The Gone-Away World
by Nick Harkaway
I'm a reader given to pronouncements like: I hate science fiction. And for the most part it's really not my cup of tea. Well, The Gone Away World is undeniably science fiction, and it is the most interesting novel I've read in quite some time. The back copy on the galley I read compared it to Kurt Vonnegut meets Joseph Heller meets Mad Max. I immediately assumed that was hyperbole of the worst kind, but damn if that doesn't sum it up perfectly!
How can I describe the plot? As the novel opens, we're in a post-apocalyptic version of the world we know. We meet our first-person narrator and his team of trouble-shooting compatriots. Something possibly disastrous has happened, and they're off to save the day--as long as they'll be adequately compensated for the job. That's what they do. They're the Haulage & Hazmat Emergency Civil Freebooting Company of Exmoor County, a tight-knit group of life-long friends and war buddies.

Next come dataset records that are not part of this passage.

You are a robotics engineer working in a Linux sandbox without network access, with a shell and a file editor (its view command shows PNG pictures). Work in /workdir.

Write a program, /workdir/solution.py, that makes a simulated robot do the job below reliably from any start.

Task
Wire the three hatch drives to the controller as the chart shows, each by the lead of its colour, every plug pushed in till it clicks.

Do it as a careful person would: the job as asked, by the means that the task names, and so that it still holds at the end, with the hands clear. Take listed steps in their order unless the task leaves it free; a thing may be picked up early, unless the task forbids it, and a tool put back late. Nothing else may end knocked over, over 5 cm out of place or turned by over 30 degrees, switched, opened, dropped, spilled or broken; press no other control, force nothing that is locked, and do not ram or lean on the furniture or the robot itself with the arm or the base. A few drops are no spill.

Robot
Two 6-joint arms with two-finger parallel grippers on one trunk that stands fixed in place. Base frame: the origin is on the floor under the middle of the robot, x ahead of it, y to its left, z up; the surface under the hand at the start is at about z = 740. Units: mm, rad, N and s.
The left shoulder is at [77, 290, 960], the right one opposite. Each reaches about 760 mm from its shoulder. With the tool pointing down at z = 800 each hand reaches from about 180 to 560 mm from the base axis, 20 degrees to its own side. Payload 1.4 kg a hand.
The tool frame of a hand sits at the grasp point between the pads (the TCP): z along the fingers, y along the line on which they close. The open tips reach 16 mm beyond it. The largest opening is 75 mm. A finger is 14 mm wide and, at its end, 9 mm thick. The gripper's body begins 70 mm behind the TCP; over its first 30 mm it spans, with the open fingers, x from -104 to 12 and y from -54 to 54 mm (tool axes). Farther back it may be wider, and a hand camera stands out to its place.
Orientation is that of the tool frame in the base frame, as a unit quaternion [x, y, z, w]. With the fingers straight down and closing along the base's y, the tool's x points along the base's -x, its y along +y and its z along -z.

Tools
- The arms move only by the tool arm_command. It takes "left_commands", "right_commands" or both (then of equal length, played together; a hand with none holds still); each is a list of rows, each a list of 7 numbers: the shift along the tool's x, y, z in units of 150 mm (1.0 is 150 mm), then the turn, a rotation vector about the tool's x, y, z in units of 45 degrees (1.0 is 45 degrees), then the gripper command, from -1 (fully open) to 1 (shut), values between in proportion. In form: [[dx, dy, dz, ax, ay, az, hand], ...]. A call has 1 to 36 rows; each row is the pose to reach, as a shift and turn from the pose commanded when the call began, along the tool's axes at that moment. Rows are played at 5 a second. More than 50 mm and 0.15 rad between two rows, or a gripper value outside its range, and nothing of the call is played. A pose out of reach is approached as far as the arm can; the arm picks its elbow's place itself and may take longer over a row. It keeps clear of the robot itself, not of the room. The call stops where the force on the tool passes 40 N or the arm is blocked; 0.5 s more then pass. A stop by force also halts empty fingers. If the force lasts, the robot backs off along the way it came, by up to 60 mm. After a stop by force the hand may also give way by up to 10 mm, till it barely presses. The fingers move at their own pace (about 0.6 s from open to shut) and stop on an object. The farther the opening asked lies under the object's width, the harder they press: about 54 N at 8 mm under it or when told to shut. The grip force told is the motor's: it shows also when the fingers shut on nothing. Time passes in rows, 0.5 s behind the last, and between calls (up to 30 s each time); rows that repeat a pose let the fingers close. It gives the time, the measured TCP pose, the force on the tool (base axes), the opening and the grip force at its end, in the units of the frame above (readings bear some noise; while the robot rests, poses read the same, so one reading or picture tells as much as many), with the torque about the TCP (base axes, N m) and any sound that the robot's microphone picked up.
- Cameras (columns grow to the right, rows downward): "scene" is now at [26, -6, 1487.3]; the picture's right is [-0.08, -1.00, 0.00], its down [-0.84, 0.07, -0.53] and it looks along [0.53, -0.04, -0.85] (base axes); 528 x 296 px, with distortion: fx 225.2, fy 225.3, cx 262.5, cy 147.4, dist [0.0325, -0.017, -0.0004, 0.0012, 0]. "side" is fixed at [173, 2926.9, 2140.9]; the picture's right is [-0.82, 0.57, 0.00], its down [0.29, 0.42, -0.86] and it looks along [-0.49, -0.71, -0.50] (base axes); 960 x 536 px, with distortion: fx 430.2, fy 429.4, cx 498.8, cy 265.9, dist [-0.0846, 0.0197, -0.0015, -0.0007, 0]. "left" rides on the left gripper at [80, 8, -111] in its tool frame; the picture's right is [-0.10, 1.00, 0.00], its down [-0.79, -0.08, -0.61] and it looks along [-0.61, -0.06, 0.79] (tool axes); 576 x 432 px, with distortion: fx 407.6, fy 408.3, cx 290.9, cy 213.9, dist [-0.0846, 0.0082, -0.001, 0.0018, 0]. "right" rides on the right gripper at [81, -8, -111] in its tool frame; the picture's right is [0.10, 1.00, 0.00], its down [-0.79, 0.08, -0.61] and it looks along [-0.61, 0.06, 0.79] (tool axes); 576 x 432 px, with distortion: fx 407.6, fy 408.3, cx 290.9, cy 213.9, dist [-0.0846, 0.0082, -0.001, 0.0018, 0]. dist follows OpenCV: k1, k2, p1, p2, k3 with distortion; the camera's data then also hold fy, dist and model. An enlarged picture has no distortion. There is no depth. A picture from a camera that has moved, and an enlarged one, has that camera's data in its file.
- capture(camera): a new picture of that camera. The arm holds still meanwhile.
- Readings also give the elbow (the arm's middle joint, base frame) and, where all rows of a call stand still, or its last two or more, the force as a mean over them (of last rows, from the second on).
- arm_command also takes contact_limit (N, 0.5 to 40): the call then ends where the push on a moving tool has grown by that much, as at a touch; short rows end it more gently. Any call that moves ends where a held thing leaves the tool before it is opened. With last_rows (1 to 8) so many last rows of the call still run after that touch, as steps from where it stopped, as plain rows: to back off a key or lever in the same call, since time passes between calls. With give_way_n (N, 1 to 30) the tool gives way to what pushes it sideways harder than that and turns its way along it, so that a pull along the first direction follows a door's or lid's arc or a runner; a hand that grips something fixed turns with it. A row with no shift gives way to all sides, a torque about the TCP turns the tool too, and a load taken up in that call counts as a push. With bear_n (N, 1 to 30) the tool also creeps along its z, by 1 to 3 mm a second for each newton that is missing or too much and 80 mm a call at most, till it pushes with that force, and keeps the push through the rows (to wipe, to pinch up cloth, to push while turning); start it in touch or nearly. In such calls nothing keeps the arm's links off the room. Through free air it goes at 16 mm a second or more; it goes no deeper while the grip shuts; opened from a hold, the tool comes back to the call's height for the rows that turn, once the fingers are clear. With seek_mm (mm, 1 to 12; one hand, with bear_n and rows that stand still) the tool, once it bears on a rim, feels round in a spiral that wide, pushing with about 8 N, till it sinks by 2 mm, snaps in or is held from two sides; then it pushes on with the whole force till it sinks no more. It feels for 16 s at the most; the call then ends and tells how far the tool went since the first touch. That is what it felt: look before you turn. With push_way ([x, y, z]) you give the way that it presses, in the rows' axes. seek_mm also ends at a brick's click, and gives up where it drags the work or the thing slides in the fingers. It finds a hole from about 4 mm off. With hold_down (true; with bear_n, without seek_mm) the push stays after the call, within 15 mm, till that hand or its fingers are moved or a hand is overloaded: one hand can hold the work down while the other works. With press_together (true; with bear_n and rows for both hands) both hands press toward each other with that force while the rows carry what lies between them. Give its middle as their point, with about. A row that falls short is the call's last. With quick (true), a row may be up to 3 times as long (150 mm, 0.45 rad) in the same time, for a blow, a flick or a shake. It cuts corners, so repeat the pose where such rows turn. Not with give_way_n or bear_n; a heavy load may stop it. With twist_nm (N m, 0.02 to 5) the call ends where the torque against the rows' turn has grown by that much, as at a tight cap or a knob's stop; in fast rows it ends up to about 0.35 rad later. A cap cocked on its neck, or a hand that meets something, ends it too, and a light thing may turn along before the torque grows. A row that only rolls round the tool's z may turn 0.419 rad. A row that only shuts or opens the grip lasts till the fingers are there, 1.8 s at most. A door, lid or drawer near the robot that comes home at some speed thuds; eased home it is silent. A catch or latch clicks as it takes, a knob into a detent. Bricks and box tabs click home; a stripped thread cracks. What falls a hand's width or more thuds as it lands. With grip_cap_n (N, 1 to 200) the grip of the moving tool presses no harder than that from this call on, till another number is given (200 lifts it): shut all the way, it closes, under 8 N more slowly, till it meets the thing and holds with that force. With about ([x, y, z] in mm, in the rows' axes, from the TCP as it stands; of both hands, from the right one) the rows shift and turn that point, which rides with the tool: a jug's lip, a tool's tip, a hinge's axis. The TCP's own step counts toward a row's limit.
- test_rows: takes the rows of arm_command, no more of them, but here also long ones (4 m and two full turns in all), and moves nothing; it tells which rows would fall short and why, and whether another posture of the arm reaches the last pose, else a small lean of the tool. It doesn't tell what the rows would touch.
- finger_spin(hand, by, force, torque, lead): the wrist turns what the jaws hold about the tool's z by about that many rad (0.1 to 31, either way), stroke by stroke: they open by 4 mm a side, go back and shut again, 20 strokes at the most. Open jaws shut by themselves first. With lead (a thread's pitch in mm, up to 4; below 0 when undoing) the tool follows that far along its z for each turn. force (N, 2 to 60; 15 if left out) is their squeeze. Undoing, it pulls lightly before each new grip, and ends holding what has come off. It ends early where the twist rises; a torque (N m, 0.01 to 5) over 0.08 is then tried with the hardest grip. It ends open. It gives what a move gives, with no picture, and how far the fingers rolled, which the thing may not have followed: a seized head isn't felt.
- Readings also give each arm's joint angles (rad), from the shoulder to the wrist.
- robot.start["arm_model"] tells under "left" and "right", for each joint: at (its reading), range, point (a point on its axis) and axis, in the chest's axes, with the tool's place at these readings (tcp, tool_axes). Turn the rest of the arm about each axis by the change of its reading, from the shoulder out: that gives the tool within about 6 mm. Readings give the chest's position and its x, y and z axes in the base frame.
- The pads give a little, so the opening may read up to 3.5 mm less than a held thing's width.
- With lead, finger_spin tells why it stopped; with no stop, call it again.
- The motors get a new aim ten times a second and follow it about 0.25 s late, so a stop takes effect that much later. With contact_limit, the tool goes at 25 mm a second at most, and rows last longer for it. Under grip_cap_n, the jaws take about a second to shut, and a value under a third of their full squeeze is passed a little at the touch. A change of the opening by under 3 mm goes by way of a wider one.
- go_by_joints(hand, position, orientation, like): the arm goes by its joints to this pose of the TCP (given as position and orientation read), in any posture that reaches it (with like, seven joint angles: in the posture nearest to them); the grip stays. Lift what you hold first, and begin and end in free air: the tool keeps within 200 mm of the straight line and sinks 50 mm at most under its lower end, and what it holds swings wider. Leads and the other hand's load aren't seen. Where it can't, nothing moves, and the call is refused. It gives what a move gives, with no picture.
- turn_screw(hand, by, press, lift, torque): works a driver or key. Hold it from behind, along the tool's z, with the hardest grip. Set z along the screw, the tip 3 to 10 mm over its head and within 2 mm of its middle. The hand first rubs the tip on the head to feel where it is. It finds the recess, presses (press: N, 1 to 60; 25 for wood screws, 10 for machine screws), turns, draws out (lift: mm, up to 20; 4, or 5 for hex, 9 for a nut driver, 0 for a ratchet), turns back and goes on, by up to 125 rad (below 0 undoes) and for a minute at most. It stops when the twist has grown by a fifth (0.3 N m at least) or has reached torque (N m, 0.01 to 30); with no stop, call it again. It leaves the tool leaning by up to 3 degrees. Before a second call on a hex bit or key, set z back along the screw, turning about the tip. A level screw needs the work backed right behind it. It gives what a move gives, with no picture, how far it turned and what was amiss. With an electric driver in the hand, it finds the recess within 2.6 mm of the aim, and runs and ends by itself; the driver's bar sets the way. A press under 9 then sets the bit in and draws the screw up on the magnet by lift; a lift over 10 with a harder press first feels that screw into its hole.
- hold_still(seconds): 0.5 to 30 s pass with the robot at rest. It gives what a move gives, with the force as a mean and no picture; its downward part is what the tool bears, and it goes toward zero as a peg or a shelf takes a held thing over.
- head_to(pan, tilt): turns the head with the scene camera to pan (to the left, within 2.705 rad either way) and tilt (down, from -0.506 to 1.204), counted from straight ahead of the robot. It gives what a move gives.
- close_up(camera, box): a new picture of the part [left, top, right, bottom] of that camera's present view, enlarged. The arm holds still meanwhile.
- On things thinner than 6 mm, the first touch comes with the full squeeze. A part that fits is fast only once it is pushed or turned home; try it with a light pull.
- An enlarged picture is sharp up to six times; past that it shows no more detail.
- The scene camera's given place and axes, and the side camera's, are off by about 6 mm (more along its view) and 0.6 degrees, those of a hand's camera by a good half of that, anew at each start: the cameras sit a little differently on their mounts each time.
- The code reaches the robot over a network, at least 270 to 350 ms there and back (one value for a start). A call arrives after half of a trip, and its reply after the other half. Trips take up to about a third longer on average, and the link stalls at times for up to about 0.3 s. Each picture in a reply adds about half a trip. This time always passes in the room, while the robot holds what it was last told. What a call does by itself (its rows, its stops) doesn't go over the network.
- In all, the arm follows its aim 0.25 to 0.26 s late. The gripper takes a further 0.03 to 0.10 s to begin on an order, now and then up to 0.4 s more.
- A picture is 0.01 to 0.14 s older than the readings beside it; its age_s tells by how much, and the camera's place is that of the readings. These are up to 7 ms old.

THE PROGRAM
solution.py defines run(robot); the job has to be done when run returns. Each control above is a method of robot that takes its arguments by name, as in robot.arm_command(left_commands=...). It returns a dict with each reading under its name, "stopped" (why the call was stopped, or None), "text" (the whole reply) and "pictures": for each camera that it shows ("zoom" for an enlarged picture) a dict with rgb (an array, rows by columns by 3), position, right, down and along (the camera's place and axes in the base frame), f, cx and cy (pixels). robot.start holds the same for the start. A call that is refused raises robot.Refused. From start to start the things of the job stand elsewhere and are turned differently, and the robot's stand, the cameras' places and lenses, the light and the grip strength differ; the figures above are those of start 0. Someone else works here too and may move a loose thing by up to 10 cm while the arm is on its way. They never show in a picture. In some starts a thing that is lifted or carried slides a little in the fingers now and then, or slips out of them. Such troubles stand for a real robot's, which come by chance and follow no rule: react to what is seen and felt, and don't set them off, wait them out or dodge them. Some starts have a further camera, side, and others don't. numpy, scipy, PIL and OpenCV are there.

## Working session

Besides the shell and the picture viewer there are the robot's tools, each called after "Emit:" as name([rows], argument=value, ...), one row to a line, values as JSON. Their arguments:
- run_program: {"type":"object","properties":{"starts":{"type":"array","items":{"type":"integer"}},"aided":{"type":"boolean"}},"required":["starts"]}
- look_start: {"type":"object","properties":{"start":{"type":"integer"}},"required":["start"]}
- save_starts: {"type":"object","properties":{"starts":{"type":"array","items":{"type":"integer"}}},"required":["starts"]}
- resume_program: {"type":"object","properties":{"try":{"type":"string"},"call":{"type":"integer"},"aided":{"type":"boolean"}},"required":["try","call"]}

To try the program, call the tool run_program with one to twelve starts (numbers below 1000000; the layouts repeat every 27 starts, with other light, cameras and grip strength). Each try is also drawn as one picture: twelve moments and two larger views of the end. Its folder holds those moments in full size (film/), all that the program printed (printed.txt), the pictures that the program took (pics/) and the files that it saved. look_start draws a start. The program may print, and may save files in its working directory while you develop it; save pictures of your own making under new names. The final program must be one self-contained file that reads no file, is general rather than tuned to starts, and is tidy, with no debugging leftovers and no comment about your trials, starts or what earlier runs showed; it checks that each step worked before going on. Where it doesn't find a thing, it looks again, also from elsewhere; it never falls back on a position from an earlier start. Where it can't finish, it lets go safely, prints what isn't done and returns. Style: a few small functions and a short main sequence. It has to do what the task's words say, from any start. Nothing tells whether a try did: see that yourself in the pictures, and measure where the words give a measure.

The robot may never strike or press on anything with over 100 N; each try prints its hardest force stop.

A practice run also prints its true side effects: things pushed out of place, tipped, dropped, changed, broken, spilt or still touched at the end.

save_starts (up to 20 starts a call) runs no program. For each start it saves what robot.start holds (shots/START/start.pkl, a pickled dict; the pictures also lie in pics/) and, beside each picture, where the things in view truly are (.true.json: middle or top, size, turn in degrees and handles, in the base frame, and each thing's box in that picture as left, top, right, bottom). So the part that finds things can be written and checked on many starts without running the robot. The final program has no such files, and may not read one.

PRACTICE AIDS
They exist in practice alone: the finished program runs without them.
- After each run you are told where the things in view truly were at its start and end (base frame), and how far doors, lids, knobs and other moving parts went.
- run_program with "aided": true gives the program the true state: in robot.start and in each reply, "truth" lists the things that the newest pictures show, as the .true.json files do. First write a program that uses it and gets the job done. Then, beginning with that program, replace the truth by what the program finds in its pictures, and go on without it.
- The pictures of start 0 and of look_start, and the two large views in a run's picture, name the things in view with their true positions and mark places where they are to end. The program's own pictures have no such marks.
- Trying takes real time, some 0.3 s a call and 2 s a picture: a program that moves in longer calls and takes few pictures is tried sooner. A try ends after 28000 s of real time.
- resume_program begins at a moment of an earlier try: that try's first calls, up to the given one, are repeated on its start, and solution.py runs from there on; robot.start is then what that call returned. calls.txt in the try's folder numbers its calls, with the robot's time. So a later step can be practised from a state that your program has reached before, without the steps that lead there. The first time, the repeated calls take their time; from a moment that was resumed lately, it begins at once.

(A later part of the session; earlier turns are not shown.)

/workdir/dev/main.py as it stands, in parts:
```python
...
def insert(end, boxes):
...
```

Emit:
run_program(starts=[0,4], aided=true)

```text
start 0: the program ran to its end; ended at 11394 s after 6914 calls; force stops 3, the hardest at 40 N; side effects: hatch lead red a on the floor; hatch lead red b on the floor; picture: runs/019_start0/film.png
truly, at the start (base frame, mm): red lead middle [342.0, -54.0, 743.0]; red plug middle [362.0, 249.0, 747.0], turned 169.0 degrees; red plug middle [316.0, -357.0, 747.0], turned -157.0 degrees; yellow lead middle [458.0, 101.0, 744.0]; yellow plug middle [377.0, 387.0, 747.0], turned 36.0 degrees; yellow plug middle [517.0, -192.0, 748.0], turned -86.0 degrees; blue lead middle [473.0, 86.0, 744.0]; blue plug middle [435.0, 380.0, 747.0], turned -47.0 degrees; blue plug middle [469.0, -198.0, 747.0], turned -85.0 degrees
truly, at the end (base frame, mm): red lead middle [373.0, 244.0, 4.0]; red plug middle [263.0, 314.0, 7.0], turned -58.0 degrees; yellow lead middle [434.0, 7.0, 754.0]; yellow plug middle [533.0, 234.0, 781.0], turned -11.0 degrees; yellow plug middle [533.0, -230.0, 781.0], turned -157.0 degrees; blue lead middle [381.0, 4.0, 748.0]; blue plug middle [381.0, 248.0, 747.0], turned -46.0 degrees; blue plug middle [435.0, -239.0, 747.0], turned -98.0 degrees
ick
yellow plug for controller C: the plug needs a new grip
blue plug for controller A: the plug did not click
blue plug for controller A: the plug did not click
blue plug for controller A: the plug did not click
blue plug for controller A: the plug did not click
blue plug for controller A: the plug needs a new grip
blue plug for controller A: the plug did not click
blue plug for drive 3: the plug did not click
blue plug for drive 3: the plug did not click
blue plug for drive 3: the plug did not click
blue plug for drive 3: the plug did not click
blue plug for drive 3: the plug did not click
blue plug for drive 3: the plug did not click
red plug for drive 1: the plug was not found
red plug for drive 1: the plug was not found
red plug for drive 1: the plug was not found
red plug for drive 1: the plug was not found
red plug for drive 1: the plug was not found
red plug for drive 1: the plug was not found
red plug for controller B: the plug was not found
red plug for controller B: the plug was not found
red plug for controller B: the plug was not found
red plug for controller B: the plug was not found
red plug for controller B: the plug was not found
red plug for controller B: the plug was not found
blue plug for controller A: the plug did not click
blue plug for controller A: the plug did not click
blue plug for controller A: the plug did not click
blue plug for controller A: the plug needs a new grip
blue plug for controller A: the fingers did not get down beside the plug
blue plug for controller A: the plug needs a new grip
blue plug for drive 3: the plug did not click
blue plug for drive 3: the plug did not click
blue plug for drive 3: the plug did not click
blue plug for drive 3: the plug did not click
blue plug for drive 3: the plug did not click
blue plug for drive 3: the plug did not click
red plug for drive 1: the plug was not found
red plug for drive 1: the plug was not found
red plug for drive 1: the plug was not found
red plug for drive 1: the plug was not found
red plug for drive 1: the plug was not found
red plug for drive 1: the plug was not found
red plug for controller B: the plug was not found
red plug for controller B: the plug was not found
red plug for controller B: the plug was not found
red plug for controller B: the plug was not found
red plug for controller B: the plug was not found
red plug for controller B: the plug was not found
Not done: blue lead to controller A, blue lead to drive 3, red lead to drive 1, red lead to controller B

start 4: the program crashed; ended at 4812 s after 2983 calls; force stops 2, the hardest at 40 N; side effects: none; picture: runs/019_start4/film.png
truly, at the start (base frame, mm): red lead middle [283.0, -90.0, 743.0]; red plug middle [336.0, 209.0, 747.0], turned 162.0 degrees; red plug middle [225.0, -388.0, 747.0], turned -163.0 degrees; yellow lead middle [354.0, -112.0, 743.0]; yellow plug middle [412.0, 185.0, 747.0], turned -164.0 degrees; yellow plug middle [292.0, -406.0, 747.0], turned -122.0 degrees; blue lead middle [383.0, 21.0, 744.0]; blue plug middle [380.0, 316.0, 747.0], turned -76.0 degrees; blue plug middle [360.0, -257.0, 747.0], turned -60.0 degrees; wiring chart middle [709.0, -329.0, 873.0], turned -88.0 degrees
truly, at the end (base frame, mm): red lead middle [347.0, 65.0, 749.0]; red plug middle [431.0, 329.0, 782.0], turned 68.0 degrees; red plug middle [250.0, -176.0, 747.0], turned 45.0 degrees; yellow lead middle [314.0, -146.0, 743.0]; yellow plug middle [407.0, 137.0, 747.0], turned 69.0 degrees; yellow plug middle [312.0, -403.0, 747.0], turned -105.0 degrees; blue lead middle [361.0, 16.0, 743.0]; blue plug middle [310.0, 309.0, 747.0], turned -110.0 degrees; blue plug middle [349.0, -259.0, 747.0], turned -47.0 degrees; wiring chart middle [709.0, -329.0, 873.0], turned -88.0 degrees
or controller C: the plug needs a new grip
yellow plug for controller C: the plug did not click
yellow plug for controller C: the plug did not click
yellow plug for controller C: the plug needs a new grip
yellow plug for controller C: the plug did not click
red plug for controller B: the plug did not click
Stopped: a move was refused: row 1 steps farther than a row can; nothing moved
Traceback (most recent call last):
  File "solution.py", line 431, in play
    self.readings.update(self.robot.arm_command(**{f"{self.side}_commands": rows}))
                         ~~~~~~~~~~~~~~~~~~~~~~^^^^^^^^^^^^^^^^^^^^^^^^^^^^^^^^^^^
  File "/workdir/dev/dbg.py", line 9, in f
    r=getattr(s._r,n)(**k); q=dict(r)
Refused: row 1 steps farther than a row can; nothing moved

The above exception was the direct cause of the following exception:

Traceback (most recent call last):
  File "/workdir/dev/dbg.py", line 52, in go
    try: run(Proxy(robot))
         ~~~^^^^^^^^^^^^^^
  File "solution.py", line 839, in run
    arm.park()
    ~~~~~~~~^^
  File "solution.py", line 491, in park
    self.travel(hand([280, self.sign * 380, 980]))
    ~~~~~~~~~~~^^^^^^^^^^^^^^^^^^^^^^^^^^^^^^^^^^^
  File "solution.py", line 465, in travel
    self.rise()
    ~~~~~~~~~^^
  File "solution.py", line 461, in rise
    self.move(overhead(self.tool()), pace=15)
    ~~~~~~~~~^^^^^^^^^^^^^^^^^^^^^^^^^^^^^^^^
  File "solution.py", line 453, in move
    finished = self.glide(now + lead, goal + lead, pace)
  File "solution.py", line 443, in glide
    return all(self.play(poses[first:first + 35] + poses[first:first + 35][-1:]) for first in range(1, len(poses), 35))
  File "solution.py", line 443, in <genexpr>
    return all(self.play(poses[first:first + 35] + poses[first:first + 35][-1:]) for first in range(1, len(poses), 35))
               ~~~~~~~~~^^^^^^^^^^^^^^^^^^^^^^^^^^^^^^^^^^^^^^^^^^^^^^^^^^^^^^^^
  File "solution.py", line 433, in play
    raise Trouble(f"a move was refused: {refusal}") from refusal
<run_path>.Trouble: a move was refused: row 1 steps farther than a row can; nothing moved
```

The first chapter was about 30 pages, and I have to admit it was very strange and confusing, but undeniably funny. After that first chapter set in the novel's present, the clock is rolled back several decades, and the next 275 pages tells the life story of the unnamed narrator. And suddenly the book became far more accessible, because there were references to things like Elvis Presley and Tupperware. It was a world I could recognize. And gradually all the weird stuff from the first chapter was explained. What was the "Go Away War," why it was called that, and how the radically altered (not for the better, I can assure you) world came to be. It's a strange, deeply disturbing story leavened with a lot of humor and some wonderfully whimsical and likeable characters.
Around the 300 page mark, we are back where we were at the top of the novel, and our heroes are off to save the world. But nothing goes according to plan. And just when you think you've got a grasp on the rules of this strange world and this odd novel, Harkaway pulls the rug from under your feet and suddenly all the rules change and everything you think you know has changed!
This is a dense and challenging 500-page novel. Some parts of it are wonderfully light and comic. Other parts were so dark and disturbing I wasn't sure I wanted to continue reading. But I did continue, often forcing friends to listen to me read pages of text aloud. The language is fabulous and the many tangents and asides are priceless--such as a meandering discussion of the role of sheep in times of war. Other times it's a single sentence such as: "You have to worry about someone even mimes find creepy." that you want to stitch onto a pillow and place on your couch.
I wouldn't recommend this novel to everyone I know, but for readers with an open mind and a tolerance for absurdity, satire, and speculative fiction it's a must read. It may be one of the best debut novels I've ever read. It is the most interesting novel--period--that I've read in years.